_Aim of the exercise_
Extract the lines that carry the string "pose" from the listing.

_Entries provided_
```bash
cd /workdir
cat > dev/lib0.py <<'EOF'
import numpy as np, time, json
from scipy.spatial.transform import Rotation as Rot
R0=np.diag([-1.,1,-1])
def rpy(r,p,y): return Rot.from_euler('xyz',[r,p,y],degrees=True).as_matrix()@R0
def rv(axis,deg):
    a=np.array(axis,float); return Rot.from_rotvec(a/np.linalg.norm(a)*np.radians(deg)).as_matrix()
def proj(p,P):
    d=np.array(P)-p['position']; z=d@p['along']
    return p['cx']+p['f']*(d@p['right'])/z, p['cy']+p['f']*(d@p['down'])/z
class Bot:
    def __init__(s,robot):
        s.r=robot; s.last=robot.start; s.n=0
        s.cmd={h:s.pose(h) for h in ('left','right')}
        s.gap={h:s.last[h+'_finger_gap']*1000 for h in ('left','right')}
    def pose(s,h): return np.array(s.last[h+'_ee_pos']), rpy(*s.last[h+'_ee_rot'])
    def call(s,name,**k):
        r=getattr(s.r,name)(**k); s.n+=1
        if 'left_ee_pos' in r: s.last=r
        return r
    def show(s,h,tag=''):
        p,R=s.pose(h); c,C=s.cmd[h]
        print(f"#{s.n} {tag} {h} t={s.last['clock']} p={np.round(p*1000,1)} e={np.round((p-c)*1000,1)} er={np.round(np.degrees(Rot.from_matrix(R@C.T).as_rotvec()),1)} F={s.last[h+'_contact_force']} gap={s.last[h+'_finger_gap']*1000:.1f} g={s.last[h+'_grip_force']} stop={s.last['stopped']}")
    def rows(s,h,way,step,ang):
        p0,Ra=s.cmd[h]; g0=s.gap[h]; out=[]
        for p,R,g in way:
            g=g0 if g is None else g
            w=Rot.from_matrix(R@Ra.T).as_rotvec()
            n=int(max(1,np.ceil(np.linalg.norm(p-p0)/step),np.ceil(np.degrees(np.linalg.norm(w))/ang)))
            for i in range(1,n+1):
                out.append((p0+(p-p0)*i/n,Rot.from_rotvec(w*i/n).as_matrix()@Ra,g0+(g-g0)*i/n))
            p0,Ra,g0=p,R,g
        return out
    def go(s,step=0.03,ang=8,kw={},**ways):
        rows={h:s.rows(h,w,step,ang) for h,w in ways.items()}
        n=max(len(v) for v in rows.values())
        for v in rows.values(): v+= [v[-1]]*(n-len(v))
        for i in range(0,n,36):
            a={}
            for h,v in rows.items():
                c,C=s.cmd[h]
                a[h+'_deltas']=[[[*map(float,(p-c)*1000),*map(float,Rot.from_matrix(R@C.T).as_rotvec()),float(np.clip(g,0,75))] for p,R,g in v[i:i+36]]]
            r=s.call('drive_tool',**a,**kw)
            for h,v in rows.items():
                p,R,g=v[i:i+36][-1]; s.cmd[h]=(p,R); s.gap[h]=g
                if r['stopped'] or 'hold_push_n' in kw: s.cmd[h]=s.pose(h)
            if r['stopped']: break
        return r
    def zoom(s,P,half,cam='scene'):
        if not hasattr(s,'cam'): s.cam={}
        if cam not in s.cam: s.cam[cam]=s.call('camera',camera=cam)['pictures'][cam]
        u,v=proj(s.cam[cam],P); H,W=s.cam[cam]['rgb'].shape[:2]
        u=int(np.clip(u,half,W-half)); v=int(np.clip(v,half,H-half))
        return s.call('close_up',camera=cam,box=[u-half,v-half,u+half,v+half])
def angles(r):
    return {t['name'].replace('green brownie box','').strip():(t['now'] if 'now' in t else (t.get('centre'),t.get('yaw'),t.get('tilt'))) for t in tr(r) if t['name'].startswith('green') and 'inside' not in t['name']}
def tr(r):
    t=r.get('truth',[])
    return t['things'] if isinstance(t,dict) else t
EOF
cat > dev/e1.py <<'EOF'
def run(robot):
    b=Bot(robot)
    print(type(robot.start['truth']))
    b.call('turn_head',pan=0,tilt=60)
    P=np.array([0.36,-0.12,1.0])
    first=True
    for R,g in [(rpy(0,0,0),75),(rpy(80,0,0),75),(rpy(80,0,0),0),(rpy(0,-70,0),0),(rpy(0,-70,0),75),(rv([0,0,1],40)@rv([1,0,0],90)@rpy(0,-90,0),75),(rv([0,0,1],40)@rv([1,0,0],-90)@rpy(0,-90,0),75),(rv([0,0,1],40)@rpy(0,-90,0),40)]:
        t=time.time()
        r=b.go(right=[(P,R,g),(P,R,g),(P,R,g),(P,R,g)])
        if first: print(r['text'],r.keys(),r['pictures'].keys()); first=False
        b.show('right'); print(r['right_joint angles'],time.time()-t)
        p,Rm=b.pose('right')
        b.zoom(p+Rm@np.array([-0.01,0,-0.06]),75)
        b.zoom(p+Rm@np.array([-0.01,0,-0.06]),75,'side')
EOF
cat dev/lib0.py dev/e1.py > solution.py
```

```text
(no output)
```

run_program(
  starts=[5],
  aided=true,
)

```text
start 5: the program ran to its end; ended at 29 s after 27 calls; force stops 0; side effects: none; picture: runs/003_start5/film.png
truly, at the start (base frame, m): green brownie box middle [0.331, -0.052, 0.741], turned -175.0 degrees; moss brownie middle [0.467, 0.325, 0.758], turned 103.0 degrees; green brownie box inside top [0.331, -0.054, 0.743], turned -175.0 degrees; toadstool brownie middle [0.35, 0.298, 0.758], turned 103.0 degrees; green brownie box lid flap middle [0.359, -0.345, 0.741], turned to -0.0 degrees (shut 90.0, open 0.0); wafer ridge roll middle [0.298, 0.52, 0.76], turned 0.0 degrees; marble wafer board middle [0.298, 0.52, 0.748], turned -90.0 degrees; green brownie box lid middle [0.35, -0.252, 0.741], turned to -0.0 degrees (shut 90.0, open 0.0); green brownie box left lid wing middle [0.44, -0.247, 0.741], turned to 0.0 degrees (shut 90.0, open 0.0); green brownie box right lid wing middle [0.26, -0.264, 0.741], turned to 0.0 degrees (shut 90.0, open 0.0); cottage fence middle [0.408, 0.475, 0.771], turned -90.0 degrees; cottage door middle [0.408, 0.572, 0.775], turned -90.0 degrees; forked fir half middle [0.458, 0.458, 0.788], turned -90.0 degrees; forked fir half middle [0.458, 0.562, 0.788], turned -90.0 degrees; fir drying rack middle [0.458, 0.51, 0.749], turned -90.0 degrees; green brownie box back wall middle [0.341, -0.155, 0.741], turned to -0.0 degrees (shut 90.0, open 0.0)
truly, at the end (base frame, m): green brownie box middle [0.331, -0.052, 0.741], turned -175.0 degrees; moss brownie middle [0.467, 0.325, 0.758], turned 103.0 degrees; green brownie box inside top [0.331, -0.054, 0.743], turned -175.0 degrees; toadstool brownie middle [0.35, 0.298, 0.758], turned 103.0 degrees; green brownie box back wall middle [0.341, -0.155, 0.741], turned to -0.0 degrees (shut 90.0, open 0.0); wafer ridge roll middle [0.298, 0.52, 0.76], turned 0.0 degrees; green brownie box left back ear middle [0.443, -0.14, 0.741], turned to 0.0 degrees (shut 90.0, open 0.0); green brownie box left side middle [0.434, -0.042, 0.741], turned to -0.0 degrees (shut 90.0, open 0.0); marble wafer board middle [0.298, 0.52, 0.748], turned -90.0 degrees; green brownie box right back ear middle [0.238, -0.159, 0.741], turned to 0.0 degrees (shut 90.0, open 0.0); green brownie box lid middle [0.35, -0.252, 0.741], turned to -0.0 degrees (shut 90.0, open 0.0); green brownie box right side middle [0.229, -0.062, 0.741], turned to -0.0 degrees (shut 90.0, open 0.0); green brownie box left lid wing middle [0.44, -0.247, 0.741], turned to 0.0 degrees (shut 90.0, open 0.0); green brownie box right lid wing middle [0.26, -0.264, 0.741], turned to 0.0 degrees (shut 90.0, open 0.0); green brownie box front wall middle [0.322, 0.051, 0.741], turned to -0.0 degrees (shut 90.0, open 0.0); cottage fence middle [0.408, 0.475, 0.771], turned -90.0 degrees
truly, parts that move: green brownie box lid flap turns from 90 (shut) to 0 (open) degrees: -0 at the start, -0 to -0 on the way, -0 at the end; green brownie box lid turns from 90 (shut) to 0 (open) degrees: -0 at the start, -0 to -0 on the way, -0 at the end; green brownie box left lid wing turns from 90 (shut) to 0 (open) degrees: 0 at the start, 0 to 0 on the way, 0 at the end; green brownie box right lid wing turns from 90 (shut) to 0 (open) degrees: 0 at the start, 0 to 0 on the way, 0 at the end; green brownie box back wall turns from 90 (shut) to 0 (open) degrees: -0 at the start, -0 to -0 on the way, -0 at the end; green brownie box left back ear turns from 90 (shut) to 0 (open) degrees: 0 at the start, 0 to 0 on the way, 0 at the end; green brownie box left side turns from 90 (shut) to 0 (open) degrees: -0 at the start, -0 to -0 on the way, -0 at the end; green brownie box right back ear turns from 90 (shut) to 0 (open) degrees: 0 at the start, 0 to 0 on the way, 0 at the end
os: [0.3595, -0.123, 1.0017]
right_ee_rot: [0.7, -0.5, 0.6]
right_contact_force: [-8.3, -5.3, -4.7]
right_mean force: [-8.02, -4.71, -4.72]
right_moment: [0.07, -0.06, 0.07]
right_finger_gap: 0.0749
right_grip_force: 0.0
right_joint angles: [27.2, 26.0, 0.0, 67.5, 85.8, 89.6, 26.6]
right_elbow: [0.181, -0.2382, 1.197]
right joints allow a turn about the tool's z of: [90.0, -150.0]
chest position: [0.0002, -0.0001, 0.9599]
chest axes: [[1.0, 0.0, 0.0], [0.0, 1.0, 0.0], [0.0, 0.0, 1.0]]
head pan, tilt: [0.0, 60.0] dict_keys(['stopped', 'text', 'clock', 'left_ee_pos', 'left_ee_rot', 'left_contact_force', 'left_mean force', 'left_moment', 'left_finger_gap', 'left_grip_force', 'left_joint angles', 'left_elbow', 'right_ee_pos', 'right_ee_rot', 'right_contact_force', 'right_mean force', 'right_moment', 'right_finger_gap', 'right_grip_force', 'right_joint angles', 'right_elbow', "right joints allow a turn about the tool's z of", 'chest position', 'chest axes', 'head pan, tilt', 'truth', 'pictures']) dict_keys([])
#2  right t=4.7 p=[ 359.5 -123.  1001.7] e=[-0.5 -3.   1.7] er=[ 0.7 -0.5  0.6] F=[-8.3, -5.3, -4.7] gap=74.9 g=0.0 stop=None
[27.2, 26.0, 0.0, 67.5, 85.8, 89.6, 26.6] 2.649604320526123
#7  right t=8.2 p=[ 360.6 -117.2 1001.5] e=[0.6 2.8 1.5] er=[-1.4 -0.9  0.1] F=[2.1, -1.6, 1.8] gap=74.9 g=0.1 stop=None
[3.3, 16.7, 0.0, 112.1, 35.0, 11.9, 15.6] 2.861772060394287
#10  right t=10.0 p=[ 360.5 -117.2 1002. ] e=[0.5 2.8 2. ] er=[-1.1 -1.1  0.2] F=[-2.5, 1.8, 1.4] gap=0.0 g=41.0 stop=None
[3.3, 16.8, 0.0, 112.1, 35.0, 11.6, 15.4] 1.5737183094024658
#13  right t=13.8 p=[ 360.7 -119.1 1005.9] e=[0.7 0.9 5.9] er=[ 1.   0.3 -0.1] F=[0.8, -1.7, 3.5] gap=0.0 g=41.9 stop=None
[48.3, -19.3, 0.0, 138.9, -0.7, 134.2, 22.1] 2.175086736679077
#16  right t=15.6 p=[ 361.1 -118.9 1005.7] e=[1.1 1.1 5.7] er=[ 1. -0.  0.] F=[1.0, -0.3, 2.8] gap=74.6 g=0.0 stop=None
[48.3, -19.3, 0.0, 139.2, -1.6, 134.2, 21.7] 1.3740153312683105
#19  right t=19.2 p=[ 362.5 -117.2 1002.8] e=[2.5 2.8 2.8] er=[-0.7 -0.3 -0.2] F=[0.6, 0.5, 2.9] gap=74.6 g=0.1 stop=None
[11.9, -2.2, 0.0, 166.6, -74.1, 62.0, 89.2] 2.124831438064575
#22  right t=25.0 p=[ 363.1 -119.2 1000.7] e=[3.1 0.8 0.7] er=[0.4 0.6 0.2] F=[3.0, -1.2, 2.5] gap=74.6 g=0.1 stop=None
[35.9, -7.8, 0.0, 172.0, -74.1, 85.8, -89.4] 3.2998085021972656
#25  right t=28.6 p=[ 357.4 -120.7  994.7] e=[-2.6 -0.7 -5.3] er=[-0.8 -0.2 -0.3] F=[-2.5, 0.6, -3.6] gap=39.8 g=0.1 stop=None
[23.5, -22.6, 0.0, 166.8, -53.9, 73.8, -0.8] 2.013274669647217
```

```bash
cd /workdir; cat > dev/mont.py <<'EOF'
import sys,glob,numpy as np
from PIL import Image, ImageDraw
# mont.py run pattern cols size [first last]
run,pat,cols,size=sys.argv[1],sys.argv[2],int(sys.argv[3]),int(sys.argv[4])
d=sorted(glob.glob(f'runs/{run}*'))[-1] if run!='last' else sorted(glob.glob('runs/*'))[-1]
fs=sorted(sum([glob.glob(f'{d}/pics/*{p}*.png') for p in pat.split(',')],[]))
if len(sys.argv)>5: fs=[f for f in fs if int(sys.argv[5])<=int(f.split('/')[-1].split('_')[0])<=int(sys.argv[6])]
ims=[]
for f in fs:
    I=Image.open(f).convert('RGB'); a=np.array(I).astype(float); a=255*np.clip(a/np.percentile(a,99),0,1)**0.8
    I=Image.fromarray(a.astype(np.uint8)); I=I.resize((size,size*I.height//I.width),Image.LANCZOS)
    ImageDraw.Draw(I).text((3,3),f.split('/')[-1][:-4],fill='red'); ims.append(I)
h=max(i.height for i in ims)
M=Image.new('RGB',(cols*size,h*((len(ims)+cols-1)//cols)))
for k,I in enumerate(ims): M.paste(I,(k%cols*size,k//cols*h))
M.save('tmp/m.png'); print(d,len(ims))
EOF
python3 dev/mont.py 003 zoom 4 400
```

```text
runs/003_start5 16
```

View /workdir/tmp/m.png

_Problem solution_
        s.cmd={h:s.pose(h) for h in ('left','right')}
    def pose(s,h): return np.array(s.last[h+'_ee_pos']), rpy(*s.last[h+'_ee_rot'])
        p,R=s.pose(h); c,C=s.cmd[h]
                if r['stopped'] or 'hold_push_n' in kw: s.cmd[h]=s.pose(h)
        p,Rm=b.pose('right')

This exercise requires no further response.